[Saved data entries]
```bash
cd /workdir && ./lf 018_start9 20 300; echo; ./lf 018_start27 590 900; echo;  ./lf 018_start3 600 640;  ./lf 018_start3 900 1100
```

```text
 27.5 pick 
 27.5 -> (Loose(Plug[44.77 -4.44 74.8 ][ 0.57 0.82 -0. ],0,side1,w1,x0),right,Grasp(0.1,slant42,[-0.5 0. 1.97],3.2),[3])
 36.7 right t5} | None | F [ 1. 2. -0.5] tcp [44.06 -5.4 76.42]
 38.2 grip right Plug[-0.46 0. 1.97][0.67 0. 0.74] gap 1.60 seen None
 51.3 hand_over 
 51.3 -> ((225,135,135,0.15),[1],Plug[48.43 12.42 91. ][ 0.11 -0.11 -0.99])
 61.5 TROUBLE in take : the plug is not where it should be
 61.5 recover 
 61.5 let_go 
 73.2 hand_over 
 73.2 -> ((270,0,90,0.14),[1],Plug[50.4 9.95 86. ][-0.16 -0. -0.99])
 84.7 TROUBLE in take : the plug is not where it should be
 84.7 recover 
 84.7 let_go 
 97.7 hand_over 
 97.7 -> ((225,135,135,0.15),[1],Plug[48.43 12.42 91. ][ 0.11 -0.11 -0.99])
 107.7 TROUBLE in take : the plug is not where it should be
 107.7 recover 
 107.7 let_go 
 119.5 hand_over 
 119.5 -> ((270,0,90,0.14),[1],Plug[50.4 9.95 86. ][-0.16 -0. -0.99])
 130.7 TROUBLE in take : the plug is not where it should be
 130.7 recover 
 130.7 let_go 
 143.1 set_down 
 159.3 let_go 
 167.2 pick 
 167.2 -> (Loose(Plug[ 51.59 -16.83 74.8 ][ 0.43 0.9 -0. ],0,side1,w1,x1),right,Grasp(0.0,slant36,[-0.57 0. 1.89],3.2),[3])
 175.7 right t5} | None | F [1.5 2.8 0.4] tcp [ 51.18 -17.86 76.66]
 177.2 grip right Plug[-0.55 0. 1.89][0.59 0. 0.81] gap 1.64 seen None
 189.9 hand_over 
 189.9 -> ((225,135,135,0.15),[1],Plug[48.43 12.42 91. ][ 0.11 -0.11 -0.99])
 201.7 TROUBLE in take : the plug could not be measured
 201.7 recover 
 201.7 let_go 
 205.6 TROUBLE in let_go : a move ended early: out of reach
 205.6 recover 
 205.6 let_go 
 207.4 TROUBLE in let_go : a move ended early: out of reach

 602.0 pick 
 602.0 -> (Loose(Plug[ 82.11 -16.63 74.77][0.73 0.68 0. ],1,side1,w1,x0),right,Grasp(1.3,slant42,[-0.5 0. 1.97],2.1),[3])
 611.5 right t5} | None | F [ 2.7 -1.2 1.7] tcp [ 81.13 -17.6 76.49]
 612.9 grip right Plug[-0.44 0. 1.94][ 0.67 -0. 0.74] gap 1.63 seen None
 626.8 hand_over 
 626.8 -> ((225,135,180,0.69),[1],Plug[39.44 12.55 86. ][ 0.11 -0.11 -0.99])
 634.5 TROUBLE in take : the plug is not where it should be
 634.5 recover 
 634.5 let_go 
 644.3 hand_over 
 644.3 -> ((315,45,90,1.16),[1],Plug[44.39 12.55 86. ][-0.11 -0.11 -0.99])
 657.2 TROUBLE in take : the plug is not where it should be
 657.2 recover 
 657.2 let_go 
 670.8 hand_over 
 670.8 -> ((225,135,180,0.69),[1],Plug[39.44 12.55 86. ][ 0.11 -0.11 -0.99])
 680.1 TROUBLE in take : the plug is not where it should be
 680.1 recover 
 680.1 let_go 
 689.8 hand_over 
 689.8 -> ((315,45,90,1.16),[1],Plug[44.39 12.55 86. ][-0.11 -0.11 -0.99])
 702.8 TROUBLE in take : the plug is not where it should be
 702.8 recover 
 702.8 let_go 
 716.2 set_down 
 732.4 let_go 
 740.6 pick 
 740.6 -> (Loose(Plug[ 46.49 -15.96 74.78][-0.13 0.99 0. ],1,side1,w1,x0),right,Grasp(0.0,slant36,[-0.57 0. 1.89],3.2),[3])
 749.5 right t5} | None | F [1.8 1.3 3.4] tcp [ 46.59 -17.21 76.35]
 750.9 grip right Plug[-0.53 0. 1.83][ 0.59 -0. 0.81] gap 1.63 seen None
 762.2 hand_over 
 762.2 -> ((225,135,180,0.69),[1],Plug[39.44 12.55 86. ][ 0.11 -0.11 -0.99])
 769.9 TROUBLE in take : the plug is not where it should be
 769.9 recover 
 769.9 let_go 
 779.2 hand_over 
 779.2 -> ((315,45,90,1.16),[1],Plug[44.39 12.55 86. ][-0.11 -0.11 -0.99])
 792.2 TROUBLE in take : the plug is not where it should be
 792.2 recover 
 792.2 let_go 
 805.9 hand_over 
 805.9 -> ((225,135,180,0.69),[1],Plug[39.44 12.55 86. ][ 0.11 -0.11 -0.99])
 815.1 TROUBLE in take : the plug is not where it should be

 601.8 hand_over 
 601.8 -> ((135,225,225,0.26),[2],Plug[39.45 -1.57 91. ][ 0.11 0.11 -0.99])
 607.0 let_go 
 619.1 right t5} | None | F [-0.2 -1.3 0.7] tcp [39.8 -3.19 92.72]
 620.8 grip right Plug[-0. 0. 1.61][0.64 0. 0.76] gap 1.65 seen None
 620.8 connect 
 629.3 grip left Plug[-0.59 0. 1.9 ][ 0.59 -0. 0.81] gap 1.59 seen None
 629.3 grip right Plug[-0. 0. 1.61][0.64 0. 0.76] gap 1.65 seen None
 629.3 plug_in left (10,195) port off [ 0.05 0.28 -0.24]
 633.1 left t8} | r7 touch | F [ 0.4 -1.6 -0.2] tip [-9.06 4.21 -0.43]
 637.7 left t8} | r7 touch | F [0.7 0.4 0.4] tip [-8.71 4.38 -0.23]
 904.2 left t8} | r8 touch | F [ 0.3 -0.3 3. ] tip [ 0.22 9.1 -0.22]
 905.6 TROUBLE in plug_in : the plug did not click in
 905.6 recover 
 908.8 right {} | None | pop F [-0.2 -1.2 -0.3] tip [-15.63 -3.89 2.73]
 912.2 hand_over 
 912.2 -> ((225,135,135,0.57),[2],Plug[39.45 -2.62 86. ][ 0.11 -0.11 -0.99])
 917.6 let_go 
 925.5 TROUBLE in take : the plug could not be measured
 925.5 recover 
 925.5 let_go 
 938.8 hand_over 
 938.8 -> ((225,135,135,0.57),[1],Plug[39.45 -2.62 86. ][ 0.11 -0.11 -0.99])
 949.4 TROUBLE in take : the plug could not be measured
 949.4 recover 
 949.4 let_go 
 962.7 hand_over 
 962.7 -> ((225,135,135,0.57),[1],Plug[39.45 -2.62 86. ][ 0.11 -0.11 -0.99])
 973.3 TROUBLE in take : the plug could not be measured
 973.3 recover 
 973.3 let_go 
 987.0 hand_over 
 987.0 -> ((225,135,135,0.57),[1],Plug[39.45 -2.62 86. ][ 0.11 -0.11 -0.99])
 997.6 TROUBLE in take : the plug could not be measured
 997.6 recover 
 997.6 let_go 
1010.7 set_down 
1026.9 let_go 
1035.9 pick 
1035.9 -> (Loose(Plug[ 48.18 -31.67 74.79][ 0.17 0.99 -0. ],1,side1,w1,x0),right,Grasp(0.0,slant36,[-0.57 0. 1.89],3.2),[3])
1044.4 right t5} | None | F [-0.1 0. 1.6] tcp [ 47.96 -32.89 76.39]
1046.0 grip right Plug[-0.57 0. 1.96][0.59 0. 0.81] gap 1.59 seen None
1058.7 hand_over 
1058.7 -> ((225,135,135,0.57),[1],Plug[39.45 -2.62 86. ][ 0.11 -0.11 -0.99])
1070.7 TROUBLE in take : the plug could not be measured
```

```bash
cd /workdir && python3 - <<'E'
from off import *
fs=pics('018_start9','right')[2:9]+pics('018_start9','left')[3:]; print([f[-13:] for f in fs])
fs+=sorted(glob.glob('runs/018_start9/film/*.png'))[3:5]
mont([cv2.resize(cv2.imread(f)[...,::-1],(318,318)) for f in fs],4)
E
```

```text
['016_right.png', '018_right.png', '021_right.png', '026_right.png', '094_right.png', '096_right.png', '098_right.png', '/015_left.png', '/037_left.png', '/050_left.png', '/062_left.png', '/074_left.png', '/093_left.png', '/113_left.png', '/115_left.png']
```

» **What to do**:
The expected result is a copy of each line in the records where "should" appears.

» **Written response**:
 61.5 TROUBLE in take : the plug is not where it should be
 84.7 TROUBLE in take : the plug is not where it should be
 107.7 TROUBLE in take : the plug is not where it should be
 130.7 TROUBLE in take : the plug is not where it should be
 634.5 TROUBLE in take : the plug is not where it should be
 657.2 TROUBLE in take : the plug is not where it should be
 680.1 TROUBLE in take : the plug is not where it should be
 702.8 TROUBLE in take : the plug is not where it should be
 769.9 TROUBLE in take : the plug is not where it should be
 792.2 TROUBLE in take : the plug is not where it should be
 815.1 TROUBLE in take : the plug is not where it should be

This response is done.